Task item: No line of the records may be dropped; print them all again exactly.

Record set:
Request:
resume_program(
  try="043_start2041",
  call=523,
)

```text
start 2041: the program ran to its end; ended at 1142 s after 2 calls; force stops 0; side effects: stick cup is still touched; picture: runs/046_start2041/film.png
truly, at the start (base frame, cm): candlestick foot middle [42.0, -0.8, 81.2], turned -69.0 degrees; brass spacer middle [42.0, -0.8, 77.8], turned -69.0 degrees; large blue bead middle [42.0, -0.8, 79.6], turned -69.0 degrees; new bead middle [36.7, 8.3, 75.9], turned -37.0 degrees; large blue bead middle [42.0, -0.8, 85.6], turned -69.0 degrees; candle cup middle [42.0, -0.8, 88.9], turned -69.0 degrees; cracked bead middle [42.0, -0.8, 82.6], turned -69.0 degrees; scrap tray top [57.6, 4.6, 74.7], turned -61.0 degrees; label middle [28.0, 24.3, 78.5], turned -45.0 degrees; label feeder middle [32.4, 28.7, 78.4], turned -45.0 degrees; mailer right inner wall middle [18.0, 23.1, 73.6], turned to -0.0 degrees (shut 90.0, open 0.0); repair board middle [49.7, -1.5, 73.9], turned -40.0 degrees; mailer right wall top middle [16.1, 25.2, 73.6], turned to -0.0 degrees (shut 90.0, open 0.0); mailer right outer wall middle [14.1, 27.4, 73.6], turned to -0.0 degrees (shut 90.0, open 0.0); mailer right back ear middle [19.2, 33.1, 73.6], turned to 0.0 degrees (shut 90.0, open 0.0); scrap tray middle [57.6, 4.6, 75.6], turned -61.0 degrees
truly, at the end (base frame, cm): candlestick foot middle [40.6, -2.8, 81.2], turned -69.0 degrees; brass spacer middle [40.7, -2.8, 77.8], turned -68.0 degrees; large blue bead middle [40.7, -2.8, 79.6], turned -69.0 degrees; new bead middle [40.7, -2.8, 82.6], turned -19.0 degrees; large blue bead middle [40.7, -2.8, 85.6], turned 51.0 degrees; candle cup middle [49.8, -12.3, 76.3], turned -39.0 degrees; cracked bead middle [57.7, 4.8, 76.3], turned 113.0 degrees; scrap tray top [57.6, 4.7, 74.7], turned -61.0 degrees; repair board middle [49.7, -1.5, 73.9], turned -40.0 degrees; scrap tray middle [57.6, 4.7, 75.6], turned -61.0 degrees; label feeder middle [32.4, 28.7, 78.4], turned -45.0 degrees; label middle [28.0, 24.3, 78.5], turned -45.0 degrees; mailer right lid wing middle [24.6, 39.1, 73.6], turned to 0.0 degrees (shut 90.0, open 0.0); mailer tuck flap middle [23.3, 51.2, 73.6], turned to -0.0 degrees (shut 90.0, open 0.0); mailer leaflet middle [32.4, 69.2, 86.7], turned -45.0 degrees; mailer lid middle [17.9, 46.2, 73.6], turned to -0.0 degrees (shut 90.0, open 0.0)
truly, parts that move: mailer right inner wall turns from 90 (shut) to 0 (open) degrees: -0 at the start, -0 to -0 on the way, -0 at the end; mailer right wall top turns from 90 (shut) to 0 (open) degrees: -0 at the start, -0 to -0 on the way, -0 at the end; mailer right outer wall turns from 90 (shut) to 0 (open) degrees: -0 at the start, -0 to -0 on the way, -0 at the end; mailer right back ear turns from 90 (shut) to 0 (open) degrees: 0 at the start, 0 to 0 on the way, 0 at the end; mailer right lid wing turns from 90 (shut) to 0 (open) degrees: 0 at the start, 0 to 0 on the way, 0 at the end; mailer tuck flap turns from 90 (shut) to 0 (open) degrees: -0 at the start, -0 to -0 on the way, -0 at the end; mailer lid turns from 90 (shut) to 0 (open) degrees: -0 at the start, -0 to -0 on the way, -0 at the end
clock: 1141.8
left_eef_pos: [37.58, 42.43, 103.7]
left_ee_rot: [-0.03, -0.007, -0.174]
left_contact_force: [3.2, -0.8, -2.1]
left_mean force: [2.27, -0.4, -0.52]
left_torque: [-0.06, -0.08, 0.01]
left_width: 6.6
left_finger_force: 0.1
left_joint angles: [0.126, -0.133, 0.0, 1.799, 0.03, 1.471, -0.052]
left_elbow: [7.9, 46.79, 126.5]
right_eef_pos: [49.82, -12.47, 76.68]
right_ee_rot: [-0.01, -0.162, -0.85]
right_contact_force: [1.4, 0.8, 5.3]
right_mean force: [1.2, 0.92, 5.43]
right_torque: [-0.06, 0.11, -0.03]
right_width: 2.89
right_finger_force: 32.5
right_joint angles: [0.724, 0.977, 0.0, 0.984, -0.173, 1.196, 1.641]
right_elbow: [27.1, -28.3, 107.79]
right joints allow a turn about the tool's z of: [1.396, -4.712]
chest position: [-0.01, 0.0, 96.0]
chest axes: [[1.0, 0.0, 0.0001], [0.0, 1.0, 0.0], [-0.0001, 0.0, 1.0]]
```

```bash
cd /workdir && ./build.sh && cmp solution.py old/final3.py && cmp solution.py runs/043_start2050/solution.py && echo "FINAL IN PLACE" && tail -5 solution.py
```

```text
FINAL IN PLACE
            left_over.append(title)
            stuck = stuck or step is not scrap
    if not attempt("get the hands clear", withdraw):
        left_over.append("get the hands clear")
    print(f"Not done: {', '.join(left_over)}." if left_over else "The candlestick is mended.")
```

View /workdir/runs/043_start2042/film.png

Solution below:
Request:
resume_program(
  try="043_start2041",
  call=523,
)

```text
start 2041: the program ran to its end; ended at 1142 s after 2 calls; force stops 0; side effects: stick cup is still touched; picture: runs/046_start2041/film.png
truly, at the start (base frame, cm): candlestick foot middle [42.0, -0.8, 81.2], turned -69.0 degrees; brass spacer middle [42.0, -0.8, 77.8], turned -69.0 degrees; large blue bead middle [42.0, -0.8, 79.6], turned -69.0 degrees; new bead middle [36.7, 8.3, 75.9], turned -37.0 degrees; large blue bead middle [42.0, -0.8, 85.6], turned -69.0 degrees; candle cup middle [42.0, -0.8, 88.9], turned -69.0 degrees; cracked bead middle [42.0, -0.8, 82.6], turned -69.0 degrees; scrap tray top [57.6, 4.6, 74.7], turned -61.0 degrees; label middle [28.0, 24.3, 78.5], turned -45.0 degrees; label feeder middle [32.4, 28.7, 78.4], turned -45.0 degrees; mailer right inner wall middle [18.0, 23.1, 73.6], turned to -0.0 degrees (shut 90.0, open 0.0); repair board middle [49.7, -1.5, 73.9], turned -40.0 degrees; mailer right wall top middle [16.1, 25.2, 73.6], turned to -0.0 degrees (shut 90.0, open 0.0); mailer right outer wall middle [14.1, 27.4, 73.6], turned to -0.0 degrees (shut 90.0, open 0.0); mailer right back ear middle [19.2, 33.1, 73.6], turned to 0.0 degrees (shut 90.0, open 0.0); scrap tray middle [57.6, 4.6, 75.6], turned -61.0 degrees
truly, at the end (base frame, cm): candlestick foot middle [40.6, -2.8, 81.2], turned -69.0 degrees; brass spacer middle [40.7, -2.8, 77.8], turned -68.0 degrees; large blue bead middle [40.7, -2.8, 79.6], turned -69.0 degrees; new bead middle [40.7, -2.8, 82.6], turned -19.0 degrees; large blue bead middle [40.7, -2.8, 85.6], turned 51.0 degrees; candle cup middle [49.8, -12.3, 76.3], turned -39.0 degrees; cracked bead middle [57.7, 4.8, 76.3], turned 113.0 degrees; scrap tray top [57.6, 4.7, 74.7], turned -61.0 degrees; repair board middle [49.7, -1.5, 73.9], turned -40.0 degrees; scrap tray middle [57.6, 4.7, 75.6], turned -61.0 degrees; label feeder middle [32.4, 28.7, 78.4], turned -45.0 degrees; label middle [28.0, 24.3, 78.5], turned -45.0 degrees; mailer right lid wing middle [24.6, 39.1, 73.6], turned to 0.0 degrees (shut 90.0, open 0.0); mailer tuck flap middle [23.3, 51.2, 73.6], turned to -0.0 degrees (shut 90.0, open 0.0); mailer leaflet middle [32.4, 69.2, 86.7], turned -45.0 degrees; mailer lid middle [17.9, 46.2, 73.6], turned to -0.0 degrees (shut 90.0, open 0.0)
truly, parts that move: mailer right inner wall turns from 90 (shut) to 0 (open) degrees: -0 at the start, -0 to -0 on the way, -0 at the end; mailer right wall top turns from 90 (shut) to 0 (open) degrees: -0 at the start, -0 to -0 on the way, -0 at the end; mailer right outer wall turns from 90 (shut) to 0 (open) degrees: -0 at the start, -0 to -0 on the way, -0 at the end; mailer right back ear turns from 90 (shut) to 0 (open) degrees: 0 at the start, 0 to 0 on the way, 0 at the end; mailer right lid wing turns from 90 (shut) to 0 (open) degrees: 0 at the start, 0 to 0 on the way, 0 at the end; mailer tuck flap turns from 90 (shut) to 0 (open) degrees: -0 at the start, -0 to -0 on the way, -0 at the end; mailer lid turns from 90 (shut) to 0 (open) degrees: -0 at the start, -0 to -0 on the way, -0 at the end
clock: 1141.8
left_eef_pos: [37.58, 42.43, 103.7]
left_ee_rot: [-0.03, -0.007, -0.174]
left_contact_force: [3.2, -0.8, -2.1]
left_mean force: [2.27, -0.4, -0.52]
left_torque: [-0.06, -0.08, 0.01]
left_width: 6.6
left_finger_force: 0.1
left_joint angles: [0.126, -0.133, 0.0, 1.799, 0.03, 1.471, -0.052]
left_elbow: [7.9, 46.79, 126.5]
right_eef_pos: [49.82, -12.47, 76.68]
right_ee_rot: [-0.01, -0.162, -0.85]
right_contact_force: [1.4, 0.8, 5.3]
right_mean force: [1.2, 0.92, 5.43]
right_torque: [-0.06, 0.11, -0.03]
right_width: 2.89
right_finger_force: 32.5
right_joint angles: [0.724, 0.977, 0.0, 0.984, -0.173, 1.196, 1.641]
right_elbow: [27.1, -28.3, 107.79]
right joints allow a turn about the tool's z of: [1.396, -4.712]
chest position: [-0.01, 0.0, 96.0]
chest axes: [[1.0, 0.0, 0.0001], [0.0, 1.0, 0.0], [-0.0001, 0.0, 1.0]]
```

```bash
cd /workdir && ./build.sh && cmp solution.py old/final3.py && cmp solution.py runs/043_start2050/solution.py && echo "FINAL IN PLACE" && tail -5 solution.py
```

```text
FINAL IN PLACE
            left_over.append(title)
            stuck = stuck or step is not scrap
    if not attempt("get the hands clear", withdraw):
        left_over.append("get the hands clear")
    print(f"Not done: {', '.join(left_over)}." if left_over else "The candlestick is mended.")
```

View /workdir/runs/043_start2042/film.png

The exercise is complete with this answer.